Tribunal Administratif de Marseille — Décision N° TA13-2601566

vendredi 6 février 2026

JuridictionTribunal Administratif de Marseille
SectionTribunal Administratif de Marseille
N° DossierTA13-2601566
TypeDécision
RecoursExcès de pouvoir

Résumé IA

Le Tribunal administratif de Marseille, statuant en référé sur le fondement de l’article L. 521-1 du code de justice administrative, a rejeté la demande de suspension de l’arrêté préfectoral du 16 janvier 2026 ordonnant la fermeture administrative de l’établissement "Green Lounge" pour deux mois. La solution retenue est fondée sur l’irrecevabilité manifeste des requêtes, faute pour le requérant d’avoir joint une copie de la requête au fond, en méconnaissance des dispositions de l’article R. 522-1 du même code.

Texte intégral

Vu les procédures suivantes :

Par deux requêtes enregistrées le 31 janvier 2026 sous les n° 2601566 et 2601567, M. A... demande au juge des référés, saisi sur le fondement de l’article L. 521-1 du code de justice administrative, de suspendre l’exécution de l'arrêté du 16 janvier 2026 par lequel le préfet des Bouches-du- Rhône a prononcé la fermeture administrative de l'établissement "Green Lounge" situé 61, avenue de Stalingrad à Arles, pour une durée de deux mois.

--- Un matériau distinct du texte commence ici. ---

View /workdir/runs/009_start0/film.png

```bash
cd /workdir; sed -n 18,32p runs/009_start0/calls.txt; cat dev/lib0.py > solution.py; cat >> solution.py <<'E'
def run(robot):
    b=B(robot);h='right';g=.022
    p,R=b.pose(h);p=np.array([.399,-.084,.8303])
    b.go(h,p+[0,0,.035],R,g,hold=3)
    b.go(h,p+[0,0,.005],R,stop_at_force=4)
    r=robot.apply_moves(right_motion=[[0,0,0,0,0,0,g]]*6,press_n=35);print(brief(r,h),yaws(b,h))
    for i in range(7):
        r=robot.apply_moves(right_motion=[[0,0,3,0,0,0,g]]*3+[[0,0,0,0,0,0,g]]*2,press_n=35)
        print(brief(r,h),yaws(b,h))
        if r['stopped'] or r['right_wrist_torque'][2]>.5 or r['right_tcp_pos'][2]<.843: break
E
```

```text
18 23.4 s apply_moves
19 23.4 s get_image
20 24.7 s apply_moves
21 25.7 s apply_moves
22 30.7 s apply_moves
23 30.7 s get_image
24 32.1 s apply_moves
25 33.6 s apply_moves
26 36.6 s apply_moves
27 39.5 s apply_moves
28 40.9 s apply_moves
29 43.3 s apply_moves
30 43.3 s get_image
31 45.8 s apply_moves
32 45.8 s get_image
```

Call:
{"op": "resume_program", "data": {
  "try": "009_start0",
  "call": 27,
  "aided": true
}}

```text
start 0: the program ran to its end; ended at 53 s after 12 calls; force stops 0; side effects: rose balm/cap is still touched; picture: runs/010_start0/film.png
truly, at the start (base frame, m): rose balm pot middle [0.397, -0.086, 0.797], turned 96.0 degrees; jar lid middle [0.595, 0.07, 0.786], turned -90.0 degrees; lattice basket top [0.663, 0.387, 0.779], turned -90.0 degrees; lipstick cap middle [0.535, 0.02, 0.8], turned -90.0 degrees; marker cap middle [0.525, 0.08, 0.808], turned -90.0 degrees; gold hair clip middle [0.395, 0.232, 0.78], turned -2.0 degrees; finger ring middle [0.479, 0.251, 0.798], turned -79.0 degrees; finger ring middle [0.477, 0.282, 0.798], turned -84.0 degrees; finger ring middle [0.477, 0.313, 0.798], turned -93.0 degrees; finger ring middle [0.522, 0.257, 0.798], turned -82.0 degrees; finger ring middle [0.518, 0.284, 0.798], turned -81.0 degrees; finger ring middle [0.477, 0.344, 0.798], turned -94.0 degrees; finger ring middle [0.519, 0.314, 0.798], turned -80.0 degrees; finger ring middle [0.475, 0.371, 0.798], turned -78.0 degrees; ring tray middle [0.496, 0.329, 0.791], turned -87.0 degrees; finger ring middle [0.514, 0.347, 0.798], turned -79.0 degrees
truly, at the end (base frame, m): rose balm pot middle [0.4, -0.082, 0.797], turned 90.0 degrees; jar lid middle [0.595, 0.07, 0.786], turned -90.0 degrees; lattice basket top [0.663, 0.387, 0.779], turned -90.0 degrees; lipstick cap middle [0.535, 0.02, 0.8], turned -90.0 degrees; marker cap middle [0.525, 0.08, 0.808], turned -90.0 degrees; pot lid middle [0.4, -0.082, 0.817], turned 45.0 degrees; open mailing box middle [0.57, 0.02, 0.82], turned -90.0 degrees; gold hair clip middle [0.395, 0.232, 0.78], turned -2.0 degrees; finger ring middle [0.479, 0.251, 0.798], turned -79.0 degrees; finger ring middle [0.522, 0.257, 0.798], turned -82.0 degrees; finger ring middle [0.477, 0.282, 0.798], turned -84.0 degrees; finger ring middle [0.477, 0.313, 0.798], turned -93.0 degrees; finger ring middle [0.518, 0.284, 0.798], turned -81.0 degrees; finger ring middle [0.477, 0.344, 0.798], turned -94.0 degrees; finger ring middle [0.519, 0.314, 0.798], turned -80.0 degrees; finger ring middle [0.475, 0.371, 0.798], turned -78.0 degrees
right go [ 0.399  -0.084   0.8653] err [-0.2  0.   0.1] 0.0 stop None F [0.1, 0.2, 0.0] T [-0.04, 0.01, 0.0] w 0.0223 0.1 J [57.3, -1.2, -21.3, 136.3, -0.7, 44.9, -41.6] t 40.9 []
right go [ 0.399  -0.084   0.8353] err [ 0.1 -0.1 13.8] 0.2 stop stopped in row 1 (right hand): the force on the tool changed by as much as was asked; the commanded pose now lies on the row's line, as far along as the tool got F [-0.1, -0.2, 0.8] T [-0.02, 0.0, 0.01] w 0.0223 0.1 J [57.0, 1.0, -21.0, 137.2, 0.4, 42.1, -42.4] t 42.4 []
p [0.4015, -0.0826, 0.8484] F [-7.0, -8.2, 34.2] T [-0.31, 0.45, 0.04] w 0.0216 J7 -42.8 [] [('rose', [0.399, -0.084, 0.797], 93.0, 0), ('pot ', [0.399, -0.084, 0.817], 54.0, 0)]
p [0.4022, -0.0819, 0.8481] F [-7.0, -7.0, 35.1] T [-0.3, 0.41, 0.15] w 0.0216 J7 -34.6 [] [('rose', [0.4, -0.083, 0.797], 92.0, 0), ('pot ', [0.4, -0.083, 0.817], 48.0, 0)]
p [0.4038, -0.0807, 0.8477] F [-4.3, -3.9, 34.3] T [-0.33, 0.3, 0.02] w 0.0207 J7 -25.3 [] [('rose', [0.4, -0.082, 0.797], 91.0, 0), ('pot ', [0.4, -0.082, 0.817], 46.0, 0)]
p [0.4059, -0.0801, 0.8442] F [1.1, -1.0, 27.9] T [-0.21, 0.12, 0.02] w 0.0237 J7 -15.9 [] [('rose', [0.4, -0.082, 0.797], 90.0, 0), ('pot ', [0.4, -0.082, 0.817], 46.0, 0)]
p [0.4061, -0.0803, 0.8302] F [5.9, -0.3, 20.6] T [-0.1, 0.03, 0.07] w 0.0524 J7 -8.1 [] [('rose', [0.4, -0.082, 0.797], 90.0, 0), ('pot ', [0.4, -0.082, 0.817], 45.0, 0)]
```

Vu les autres pièces du dossier.

Vu le code de justice administrative.

Le président du tribunal a désigné Mme Felmy, vice-présidente, pour statuer sur les demandes de référé.


Considérant ce qui suit :


1. Aux termes de l’article L. 521-1 du code de justice administrative : « Quand une décision administrative, même de rejet, fait l’objet d’une requête en annulation ou en réformation, le juge des référés, saisi d’une demande en ce sens, peut ordonner la suspension de l’exécution de cette décision, ou de certains de ses effets, lorsque l’urgence le justifie et qu’il est fait état d’un moyen propre à créer, en l’état de l’instruction, un doute sérieux quant à la légalité de la décision (...) ». Aux termes du second alinéa de l’article R. 522-1 du même code : « A peine d’irrecevabilité, les conclusions doivent être présentées par requête distincte de la requête à fin d’annulation ou de réformation et accompagnées d’une copie de cette dernière ». En application de l’article L. 522-3 de ce même code, le juge des référés peut, par une ordonnance motivée, rejeter sans instruction ni audience les demandes qui sont irrecevables, qui ne présentent pas un caractère d'urgence ou qui sont manifestement mal fondées.

2. Les présentes requêtes, tendant à la suspension de l’exécution de l'arrêté du 16 janvier 2026 par lequel le préfet des Bouches-du- Rhône a prononcé la fermeture administrative de l'établissement "Green Lounge" situé 61, avenue de Stalingrad à Arles, pour une durée de deux mois, ne sont pas accompagnées d’une copie de la requête au fond dirigée contre cette décision. Par suite, elles sont manifestement irrecevables et doivent être rejetées, par application des dispositions précitées de l’article L. 522-3 du code de justice administrative.




O R D O N N E :



Article 1er : Les requêtes de M. A... sont rejetées.

Article 2 : La présente ordonnance sera notifiée à M. B... A....

Copie en sera adressée au préfet des Bouches-du-Rhône.



Fait à Marseille, le 6 février 2026.





La juge des référés,

Signé

E. Felmy


La République mande et ordonne au préfet des Bouches-du-Rhône en ce qui le concerne ou à tous commissaires de justice à ce requis en ce qui concerne les voies de droit commun contre les parties privées, de pourvoir à l’exécution de la présente décision.